Common mistakes to avoid

  1. Assuming NH4Br is neutral just because it is a salt. Not all salts are neutral.
  2. Using HBr to set the pH directly. HBr is not present as free strong acid after the salt is formed and dissolved.
  3. Forgetting to convert Kb of NH3 into Ka of NH4+.
  4. Treating Br- as basic. It is the conjugate base of a strong acid and is effectively neutral in this context.
  5. Rounding too early. Keep enough significant digits until the final pH value.

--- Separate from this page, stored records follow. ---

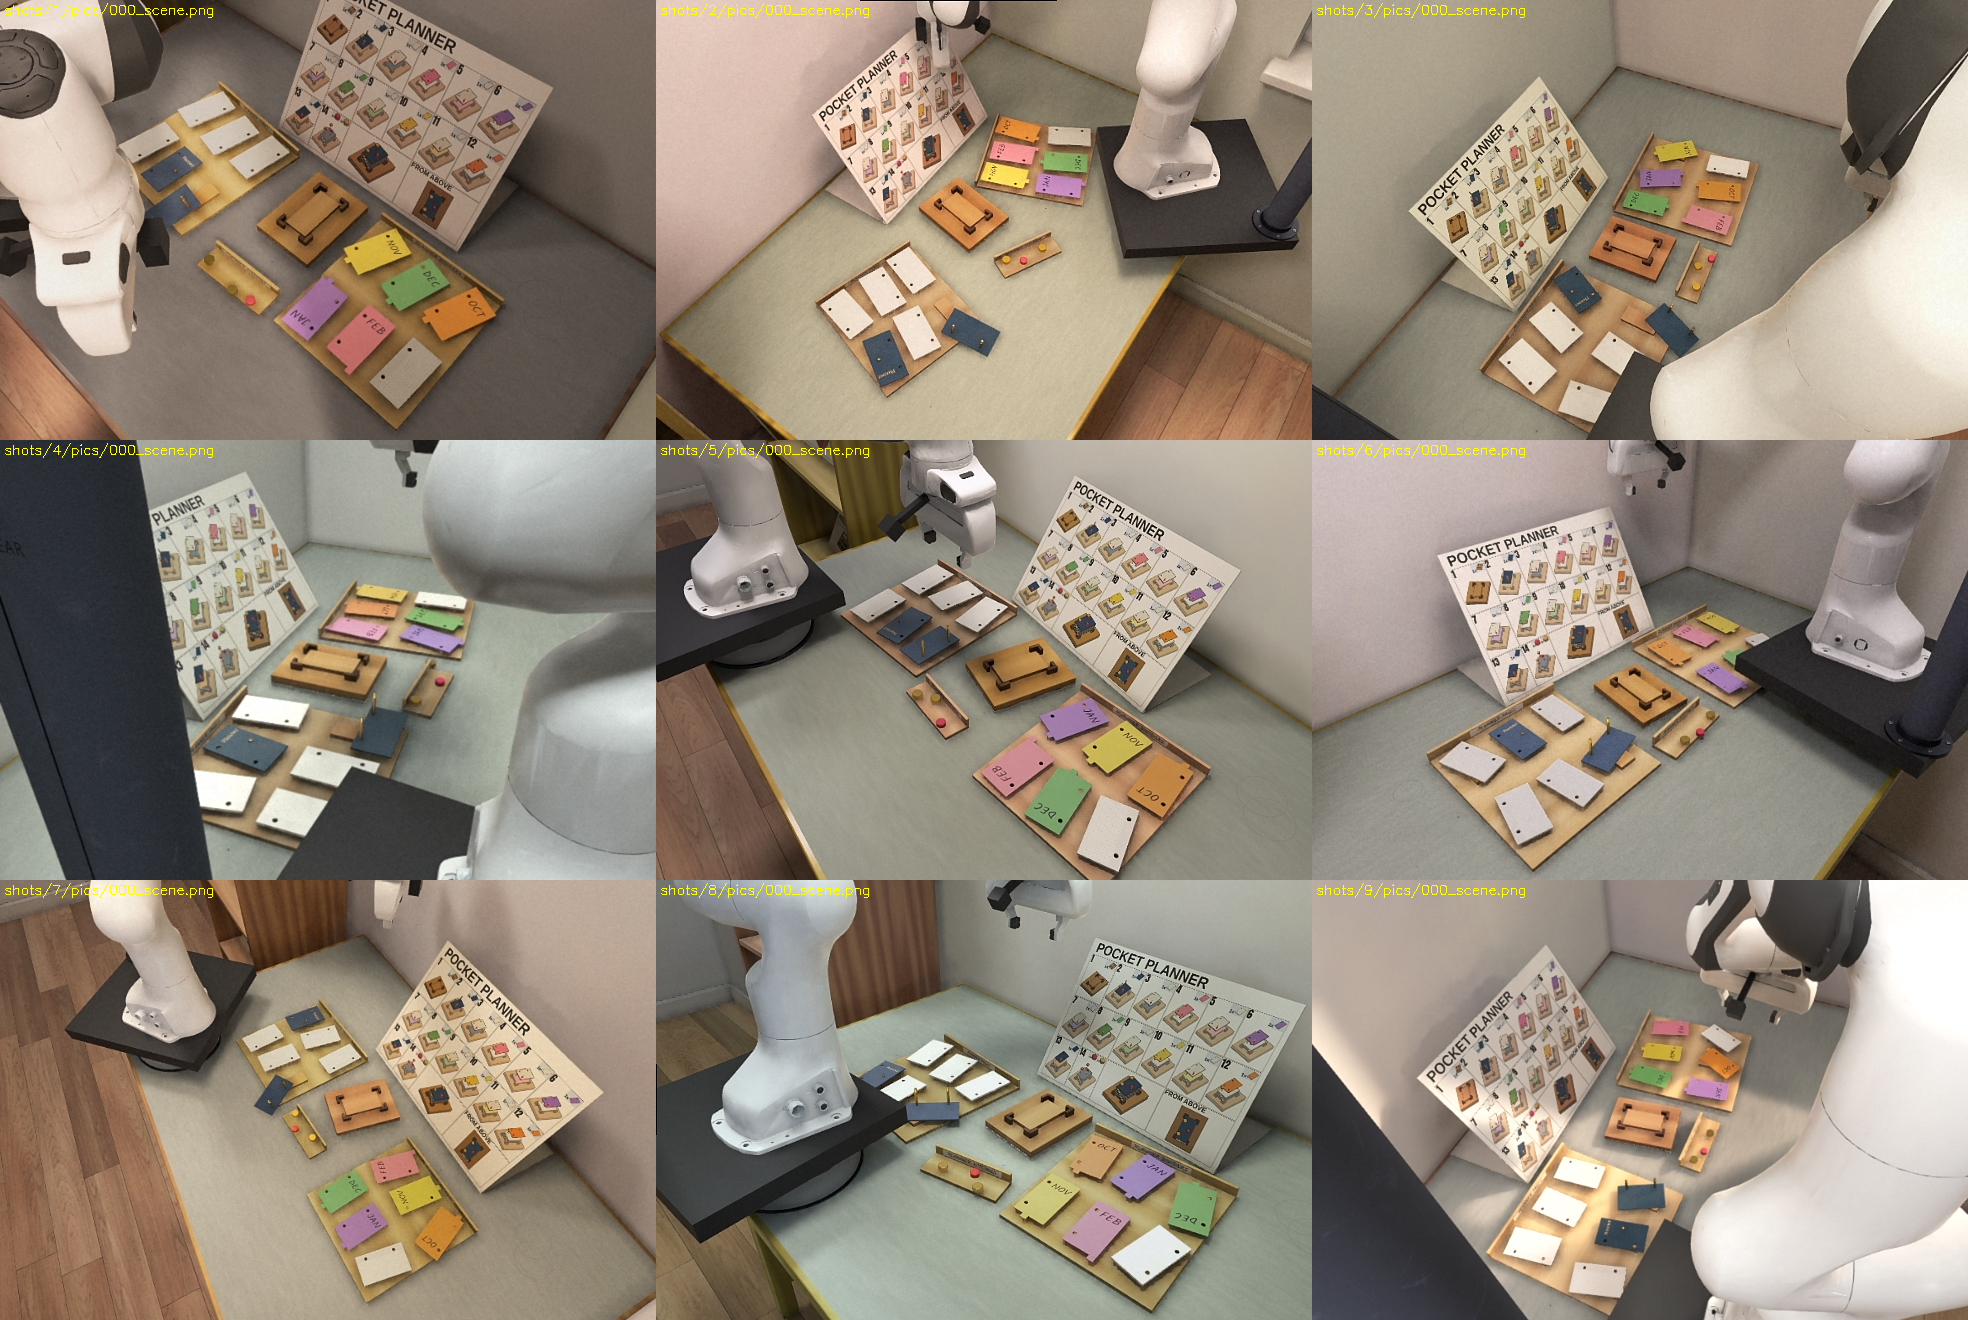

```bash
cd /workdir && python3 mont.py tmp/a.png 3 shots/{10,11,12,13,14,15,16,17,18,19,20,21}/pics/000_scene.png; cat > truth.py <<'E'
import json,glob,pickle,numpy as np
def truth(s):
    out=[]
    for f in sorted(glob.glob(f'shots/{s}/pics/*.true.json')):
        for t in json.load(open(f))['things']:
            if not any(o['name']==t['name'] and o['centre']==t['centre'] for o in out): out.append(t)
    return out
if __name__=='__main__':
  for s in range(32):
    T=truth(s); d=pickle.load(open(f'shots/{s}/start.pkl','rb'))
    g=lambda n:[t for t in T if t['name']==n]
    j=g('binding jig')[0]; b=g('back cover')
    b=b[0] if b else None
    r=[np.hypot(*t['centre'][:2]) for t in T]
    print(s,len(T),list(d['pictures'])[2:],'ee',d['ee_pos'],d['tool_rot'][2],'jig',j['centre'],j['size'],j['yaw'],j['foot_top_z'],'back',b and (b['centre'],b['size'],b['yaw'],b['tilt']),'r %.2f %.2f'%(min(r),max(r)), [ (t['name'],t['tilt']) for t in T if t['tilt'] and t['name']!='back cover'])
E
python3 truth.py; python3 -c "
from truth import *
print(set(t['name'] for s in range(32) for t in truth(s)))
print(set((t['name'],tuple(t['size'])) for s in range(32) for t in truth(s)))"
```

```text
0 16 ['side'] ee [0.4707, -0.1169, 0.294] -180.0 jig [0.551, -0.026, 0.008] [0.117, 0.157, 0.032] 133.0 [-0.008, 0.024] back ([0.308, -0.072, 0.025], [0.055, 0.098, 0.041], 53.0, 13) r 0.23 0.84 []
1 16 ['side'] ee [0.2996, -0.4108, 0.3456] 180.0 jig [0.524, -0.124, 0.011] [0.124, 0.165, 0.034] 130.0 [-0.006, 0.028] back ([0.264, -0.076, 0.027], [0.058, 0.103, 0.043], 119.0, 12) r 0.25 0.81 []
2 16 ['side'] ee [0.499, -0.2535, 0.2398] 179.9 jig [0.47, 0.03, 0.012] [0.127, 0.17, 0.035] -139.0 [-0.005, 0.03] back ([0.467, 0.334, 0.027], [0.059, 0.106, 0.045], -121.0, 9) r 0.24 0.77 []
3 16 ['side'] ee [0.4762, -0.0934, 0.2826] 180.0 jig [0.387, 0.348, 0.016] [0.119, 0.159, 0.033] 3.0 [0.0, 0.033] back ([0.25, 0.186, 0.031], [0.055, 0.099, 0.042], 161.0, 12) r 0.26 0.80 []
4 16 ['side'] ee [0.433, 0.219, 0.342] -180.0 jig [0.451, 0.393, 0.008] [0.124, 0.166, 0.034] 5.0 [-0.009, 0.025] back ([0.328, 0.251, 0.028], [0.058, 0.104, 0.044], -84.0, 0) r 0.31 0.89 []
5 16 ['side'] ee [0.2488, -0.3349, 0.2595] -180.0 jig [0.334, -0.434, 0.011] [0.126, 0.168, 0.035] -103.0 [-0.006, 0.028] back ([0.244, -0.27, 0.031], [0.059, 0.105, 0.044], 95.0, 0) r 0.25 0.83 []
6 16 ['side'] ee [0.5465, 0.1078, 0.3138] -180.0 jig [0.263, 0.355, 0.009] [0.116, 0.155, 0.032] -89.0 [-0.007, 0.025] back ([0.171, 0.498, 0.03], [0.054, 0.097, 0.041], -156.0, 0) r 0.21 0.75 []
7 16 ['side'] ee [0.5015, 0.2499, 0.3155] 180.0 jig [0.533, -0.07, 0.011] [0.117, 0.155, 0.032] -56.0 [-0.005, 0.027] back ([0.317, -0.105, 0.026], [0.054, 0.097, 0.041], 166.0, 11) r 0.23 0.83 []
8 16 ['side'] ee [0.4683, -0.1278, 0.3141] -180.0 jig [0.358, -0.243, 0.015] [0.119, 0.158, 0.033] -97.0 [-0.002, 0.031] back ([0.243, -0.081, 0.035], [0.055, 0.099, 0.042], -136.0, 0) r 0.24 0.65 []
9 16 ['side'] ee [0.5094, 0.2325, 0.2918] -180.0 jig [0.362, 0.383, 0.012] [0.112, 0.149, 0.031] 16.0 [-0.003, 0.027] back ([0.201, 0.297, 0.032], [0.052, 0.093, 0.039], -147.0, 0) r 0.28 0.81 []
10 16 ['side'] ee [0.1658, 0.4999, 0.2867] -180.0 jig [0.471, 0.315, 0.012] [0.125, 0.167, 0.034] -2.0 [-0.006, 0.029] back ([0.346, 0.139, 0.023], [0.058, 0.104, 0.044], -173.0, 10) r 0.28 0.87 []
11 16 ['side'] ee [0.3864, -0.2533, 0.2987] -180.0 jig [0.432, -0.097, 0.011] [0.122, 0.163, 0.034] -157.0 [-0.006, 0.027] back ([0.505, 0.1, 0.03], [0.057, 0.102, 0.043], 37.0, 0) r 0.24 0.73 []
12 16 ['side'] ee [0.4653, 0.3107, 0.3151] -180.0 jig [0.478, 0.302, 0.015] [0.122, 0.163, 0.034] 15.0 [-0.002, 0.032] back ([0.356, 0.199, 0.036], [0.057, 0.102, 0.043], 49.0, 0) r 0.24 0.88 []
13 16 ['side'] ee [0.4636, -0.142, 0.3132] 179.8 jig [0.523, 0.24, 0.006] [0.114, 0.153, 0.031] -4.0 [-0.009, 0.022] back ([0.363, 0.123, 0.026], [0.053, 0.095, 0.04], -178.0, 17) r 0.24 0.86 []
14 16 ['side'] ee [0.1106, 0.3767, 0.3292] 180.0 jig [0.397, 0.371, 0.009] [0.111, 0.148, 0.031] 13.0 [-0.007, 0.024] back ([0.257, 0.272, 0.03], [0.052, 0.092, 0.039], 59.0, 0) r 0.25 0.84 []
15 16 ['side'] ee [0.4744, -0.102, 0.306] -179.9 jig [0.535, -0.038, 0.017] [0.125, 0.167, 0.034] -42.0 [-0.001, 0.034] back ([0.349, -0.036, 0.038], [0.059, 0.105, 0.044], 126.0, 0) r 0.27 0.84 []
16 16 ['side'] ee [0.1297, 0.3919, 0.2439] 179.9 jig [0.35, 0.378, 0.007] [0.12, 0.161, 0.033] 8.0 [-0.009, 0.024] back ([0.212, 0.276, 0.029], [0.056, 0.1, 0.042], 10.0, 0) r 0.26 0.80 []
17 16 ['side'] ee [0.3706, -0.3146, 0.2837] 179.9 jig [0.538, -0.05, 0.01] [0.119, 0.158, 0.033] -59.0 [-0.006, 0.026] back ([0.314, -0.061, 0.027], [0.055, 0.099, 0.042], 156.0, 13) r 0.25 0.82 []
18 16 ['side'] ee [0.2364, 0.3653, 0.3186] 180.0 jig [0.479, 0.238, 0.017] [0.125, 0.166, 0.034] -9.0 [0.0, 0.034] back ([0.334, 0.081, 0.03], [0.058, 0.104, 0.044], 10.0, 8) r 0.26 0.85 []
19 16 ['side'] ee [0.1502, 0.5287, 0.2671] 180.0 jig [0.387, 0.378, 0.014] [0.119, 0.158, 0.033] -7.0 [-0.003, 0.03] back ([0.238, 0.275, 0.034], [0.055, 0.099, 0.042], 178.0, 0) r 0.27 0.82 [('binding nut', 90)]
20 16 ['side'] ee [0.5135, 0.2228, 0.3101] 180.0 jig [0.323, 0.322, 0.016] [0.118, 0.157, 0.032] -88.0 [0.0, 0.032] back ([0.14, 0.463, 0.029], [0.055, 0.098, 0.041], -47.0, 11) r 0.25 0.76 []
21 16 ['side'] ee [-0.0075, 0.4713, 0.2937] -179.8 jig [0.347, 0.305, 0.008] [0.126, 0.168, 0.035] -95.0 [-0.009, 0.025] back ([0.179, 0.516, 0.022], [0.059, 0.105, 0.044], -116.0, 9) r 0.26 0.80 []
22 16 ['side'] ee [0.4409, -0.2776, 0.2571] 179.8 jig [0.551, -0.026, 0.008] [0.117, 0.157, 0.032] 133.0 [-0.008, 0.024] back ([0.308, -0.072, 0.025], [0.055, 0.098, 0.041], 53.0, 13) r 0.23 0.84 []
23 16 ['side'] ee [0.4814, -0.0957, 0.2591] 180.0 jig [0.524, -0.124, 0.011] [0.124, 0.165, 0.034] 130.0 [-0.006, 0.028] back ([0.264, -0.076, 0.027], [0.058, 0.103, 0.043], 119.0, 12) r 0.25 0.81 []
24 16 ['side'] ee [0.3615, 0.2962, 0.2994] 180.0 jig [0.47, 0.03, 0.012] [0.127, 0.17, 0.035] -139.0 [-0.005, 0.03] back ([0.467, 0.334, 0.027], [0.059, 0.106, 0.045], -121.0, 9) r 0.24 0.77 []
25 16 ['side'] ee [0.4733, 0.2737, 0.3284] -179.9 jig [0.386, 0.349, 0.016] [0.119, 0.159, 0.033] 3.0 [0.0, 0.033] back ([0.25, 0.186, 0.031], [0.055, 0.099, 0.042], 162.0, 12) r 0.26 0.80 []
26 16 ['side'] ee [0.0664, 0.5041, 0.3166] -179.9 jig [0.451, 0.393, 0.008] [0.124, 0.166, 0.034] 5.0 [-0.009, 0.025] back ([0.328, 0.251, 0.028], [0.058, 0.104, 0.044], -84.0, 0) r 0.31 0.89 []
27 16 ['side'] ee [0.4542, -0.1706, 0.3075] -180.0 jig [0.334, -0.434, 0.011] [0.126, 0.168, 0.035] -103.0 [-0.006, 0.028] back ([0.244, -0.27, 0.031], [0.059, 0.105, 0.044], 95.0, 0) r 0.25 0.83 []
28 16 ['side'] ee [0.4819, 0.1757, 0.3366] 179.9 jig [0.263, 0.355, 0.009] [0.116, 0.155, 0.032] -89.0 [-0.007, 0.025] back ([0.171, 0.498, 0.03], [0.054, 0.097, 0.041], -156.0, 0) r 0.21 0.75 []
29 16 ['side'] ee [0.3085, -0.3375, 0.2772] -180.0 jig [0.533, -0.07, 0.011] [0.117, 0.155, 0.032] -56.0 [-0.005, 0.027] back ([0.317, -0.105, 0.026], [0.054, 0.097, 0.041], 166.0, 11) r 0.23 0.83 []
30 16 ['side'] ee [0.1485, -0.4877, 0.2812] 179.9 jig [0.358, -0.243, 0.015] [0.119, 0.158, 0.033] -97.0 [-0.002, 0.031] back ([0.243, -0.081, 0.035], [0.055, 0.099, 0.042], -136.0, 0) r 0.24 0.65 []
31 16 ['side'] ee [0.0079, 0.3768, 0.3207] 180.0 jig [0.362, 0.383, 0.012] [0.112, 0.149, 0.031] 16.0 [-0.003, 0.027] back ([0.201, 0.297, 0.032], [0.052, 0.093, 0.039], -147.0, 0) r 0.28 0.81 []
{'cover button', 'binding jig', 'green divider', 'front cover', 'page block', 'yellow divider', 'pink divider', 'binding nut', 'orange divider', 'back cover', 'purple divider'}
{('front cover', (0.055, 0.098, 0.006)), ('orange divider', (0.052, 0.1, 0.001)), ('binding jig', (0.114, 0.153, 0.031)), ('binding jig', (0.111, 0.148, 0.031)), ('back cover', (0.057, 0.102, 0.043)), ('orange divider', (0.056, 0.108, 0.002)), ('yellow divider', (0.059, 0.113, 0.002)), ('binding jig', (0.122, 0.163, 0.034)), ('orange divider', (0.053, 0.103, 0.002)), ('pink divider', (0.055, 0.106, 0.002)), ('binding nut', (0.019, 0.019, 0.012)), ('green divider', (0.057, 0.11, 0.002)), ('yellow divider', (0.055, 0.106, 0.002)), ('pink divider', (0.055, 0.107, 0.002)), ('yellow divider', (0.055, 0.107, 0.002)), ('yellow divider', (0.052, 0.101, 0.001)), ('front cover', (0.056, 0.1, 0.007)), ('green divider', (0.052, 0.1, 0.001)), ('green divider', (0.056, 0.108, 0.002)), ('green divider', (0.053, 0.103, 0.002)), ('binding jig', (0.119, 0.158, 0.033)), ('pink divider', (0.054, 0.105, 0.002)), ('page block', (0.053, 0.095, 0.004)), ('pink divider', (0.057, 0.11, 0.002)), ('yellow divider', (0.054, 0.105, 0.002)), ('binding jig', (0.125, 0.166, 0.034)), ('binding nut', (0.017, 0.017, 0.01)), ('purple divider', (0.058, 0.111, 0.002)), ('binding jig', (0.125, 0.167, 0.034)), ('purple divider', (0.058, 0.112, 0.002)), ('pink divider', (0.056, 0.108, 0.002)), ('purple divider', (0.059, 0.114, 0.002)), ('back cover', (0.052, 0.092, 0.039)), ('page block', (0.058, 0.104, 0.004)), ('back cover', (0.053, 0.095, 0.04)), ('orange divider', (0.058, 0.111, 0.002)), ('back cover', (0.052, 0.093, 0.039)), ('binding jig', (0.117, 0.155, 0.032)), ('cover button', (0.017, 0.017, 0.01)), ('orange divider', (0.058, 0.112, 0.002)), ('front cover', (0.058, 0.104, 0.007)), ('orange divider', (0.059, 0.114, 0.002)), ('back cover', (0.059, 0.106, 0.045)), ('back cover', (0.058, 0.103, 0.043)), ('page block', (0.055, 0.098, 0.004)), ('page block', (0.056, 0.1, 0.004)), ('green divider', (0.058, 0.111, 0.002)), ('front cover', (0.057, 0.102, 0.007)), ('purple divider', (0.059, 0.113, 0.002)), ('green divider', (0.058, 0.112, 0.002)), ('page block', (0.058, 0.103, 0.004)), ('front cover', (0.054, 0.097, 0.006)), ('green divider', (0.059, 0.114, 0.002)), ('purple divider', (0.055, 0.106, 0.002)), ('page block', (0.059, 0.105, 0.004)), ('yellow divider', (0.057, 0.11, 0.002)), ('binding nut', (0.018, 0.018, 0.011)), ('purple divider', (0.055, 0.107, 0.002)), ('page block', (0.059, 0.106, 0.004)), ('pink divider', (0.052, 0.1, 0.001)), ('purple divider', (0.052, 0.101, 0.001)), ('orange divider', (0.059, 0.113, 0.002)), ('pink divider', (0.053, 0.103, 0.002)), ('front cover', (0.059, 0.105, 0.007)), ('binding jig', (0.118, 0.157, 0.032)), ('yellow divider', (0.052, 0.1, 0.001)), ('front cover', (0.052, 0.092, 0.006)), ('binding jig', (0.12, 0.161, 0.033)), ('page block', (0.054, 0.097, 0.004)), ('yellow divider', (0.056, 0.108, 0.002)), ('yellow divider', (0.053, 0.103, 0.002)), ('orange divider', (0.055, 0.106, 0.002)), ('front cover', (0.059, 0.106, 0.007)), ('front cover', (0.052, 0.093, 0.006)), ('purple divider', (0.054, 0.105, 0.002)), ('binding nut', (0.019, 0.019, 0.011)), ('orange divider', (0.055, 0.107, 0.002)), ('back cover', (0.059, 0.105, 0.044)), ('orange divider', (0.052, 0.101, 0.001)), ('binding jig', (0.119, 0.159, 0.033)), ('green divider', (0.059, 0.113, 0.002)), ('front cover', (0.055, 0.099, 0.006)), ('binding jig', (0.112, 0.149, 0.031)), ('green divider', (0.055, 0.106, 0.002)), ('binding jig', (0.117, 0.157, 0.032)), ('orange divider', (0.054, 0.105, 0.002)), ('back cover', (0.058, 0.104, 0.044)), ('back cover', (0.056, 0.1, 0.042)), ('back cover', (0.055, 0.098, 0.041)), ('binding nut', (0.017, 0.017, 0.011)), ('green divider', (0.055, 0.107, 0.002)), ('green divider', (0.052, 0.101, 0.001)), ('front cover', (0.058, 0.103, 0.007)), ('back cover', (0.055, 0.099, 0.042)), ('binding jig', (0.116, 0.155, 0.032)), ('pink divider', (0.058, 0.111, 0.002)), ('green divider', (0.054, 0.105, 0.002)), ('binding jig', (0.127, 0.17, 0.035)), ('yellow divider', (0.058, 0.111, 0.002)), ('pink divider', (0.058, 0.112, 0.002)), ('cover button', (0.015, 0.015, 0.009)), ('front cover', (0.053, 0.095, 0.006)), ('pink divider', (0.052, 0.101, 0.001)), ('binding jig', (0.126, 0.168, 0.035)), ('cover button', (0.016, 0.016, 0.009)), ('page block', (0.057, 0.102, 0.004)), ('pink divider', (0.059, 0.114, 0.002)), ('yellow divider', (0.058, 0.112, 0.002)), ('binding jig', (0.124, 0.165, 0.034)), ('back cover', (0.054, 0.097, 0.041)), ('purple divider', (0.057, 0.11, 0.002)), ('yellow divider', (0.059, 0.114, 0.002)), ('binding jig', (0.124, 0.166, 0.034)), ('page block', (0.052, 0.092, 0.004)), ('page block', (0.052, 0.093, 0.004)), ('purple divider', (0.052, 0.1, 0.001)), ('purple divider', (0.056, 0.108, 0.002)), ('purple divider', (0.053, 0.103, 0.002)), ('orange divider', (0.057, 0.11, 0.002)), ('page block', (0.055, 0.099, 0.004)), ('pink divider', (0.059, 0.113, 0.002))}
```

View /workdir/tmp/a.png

What the chemistry means in plain language

Imagine dissolving ammonium bromide in water. The crystal lattice breaks apart into charged particles. The bromide ion mostly floats in solution without interacting with water in an acid-base way. The ammonium ion is different. It can donate a proton to water, forming a little ammonia and hydronium. That hydronium makes the solution acidic. Because the ammonium ion is only a weak acid, it does not donate many protons, which is why the pH does not drop dramatically. This is the same fundamental logic used across weak acid, weak base, and salt hydrolysis problems in introductory chemistry.

How concentration affects the answer

The pH of ammonium bromide depends on the concentration because the amount of NH4+ available for hydrolysis changes. If the solution is more dilute, the hydronium concentration generated by the weak acid equilibrium is lower, and the pH moves closer to neutral. If the solution is more concentrated, more hydronium is produced, so the pH decreases. The trend is not linear because pH is logarithmic and because weak acid equilibria depend on the square root of concentration in the approximation regime.

For example, increasing NH4Br from 0.010 M to 0.10 M lowers the pH from roughly 5.63 to 5.13. Increasing it further to 1.00 M lowers the pH to around 4.63. Those are meaningful shifts, but they still keep the system in the weakly acidic range rather than the strongly acidic range.

Useful authoritative references

For supporting acid-base concepts, equilibrium constants, and chemical data, these references are credible starting points:

Final takeaway

To calculate the pH of 0.10 M ammonium bromide NH4Br solution, treat NH4Br as a fully dissociated salt whose acidity comes from NH4+. Convert the ammonia base constant into the acid constant of NH4+, set up the weak acid equilibrium, solve for hydronium, and convert to pH. Using Kb = 1.8 × 10-5 for NH3 and Kw = 1.0 × 10-14 at 25 C, the resulting pH is approximately 5.13. That makes ammonium bromide a mildly acidic salt solution, which is exactly what you should expect from a salt formed from a weak base and a strong acid.